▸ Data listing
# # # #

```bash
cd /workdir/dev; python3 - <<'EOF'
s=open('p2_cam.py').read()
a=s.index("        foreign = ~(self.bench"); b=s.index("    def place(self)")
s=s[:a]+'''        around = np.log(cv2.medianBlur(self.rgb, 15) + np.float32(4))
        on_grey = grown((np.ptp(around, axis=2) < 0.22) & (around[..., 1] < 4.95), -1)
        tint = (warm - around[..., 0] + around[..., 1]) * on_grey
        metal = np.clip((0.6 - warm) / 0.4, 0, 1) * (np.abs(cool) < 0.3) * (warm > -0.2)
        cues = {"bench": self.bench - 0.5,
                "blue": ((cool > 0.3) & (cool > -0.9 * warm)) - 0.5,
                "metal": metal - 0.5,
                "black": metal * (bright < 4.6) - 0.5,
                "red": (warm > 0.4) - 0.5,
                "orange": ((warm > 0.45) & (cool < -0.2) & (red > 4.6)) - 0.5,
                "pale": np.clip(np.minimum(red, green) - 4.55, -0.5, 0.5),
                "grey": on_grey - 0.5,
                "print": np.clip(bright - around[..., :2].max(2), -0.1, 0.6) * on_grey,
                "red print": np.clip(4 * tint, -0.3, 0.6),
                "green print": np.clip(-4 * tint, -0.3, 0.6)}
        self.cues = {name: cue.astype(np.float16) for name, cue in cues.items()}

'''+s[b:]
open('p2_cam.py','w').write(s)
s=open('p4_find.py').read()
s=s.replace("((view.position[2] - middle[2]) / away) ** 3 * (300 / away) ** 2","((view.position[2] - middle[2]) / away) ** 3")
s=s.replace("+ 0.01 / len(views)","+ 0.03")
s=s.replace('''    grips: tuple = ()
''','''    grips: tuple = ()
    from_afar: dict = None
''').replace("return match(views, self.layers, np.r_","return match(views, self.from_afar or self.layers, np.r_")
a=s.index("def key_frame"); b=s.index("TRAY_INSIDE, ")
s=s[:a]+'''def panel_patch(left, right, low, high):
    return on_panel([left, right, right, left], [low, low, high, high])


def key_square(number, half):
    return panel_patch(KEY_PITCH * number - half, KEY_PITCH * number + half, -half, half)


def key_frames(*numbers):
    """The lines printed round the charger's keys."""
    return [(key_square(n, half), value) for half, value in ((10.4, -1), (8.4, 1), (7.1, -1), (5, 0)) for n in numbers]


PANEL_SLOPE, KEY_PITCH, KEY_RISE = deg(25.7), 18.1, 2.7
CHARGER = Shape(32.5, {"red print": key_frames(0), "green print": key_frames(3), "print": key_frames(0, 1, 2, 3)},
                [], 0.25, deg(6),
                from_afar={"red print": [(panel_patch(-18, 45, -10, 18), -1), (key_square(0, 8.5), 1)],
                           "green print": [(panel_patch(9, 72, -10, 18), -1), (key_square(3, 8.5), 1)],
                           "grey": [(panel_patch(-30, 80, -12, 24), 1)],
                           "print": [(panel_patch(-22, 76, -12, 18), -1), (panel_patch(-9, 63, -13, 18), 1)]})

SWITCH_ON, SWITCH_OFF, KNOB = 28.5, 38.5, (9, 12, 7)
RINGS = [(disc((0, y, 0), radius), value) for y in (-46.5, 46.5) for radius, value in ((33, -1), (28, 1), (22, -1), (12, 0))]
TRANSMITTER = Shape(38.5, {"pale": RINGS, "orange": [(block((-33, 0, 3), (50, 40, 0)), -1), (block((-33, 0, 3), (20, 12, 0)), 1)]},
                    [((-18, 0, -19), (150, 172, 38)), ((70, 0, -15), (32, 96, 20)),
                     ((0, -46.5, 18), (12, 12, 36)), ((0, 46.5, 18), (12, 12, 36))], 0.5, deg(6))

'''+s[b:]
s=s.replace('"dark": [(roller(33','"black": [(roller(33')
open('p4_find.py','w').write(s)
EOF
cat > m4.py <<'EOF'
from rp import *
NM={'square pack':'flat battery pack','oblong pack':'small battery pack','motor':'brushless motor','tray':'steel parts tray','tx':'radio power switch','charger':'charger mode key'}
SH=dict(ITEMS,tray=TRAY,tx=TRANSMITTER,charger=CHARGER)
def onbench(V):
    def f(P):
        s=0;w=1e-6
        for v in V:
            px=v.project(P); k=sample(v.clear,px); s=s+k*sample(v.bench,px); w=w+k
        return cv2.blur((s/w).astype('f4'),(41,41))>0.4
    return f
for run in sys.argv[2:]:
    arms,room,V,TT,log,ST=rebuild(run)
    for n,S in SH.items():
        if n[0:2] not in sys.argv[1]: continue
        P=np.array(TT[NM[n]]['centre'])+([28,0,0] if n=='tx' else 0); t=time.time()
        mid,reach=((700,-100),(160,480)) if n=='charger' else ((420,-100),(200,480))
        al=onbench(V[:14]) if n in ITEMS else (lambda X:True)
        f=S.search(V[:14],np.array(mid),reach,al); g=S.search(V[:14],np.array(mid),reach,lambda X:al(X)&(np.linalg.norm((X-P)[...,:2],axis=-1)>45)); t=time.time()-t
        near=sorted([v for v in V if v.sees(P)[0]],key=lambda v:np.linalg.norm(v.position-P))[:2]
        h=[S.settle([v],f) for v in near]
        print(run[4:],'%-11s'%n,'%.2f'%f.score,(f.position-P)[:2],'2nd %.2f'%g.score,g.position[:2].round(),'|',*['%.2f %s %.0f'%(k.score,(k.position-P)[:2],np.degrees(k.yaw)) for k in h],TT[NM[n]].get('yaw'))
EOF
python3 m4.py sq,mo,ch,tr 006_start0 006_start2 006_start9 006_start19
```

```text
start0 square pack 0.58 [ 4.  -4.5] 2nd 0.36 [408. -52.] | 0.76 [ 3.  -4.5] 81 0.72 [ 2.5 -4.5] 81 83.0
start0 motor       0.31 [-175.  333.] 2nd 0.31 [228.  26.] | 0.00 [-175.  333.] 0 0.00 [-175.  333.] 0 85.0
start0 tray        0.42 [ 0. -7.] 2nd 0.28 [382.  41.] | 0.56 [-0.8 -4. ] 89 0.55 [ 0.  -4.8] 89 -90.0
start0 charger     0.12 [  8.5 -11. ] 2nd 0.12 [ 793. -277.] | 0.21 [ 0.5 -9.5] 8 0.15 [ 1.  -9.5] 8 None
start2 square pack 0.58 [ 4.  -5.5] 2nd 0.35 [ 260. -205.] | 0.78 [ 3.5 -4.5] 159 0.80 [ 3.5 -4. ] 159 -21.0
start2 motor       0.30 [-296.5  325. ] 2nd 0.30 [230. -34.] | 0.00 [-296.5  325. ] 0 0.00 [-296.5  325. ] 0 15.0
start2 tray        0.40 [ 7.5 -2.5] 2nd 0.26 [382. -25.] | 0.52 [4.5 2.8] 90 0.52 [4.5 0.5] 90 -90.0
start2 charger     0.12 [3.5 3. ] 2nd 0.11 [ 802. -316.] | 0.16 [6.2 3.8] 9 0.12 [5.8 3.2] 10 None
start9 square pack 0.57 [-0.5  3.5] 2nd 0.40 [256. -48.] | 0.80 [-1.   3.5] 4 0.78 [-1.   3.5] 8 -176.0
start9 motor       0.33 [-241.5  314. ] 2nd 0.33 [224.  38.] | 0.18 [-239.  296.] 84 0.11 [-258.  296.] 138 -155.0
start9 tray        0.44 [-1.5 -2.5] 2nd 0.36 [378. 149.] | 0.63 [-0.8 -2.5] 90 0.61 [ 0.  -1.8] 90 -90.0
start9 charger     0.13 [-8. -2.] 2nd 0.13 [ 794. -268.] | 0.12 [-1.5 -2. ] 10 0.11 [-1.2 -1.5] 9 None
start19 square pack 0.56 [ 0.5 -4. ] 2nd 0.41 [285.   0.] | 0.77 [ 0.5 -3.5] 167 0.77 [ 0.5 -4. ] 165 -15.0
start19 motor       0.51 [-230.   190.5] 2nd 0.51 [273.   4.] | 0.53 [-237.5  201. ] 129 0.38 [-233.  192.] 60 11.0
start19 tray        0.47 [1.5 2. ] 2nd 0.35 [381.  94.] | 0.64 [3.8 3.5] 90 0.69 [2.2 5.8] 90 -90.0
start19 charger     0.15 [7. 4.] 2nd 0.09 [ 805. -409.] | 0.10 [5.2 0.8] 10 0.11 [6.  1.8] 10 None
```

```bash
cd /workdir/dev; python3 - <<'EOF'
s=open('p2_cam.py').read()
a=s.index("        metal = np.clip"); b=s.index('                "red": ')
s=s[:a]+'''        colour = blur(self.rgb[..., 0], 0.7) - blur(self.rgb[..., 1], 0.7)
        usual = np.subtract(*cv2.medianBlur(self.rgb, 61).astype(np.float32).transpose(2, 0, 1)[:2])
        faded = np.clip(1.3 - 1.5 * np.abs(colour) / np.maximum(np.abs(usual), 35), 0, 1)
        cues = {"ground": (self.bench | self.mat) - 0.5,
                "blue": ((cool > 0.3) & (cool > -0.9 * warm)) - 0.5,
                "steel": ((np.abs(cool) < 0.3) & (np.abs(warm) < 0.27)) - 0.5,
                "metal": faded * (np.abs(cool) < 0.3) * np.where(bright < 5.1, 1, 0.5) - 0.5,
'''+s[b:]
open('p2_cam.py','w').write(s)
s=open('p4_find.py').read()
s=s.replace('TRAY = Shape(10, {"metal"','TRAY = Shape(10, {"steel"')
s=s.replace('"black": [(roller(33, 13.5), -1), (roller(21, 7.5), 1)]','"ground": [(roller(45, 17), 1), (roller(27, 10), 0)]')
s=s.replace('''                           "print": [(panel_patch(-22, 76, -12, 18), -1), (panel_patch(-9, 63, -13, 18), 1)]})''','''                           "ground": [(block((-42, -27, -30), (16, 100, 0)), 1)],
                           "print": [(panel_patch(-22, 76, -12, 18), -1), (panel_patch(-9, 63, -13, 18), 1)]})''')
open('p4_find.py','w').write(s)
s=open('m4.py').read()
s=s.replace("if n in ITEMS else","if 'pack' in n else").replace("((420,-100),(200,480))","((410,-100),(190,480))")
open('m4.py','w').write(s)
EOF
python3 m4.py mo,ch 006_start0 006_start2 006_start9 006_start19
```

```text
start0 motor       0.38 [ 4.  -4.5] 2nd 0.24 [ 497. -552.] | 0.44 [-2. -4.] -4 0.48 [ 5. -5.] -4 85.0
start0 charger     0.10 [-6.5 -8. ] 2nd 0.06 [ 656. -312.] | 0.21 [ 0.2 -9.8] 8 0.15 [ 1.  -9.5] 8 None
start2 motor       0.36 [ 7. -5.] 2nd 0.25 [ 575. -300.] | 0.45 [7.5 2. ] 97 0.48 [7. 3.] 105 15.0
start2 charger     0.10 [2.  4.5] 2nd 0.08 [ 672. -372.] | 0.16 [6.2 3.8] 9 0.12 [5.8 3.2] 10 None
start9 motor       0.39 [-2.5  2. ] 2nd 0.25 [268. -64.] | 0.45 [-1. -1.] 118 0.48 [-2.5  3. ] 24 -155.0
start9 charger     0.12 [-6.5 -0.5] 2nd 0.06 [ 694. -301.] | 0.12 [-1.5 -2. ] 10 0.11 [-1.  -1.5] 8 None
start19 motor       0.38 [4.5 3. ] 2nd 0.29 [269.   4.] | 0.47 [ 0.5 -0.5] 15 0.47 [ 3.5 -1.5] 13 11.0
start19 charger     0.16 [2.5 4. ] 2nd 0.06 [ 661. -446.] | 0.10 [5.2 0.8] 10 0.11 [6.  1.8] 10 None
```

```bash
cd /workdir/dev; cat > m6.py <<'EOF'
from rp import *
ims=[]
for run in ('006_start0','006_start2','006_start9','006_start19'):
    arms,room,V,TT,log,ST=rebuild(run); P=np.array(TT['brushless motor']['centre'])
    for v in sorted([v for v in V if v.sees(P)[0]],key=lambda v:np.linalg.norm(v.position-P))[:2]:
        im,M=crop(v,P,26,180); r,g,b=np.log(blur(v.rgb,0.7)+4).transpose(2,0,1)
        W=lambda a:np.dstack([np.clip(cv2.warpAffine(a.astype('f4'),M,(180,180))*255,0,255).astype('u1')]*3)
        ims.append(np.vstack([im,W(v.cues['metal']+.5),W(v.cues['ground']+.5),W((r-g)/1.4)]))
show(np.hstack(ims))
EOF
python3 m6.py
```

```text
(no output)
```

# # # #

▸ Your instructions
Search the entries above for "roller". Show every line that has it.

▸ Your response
s=s.replace('"dark": [(roller(33','"black": [(roller(33')
s=s.replace('"black": [(roller(33, 13.5), -1), (roller(21, 7.5), 1)]','"ground": [(roller(45, 17), 1), (roller(27, 10), 0)]')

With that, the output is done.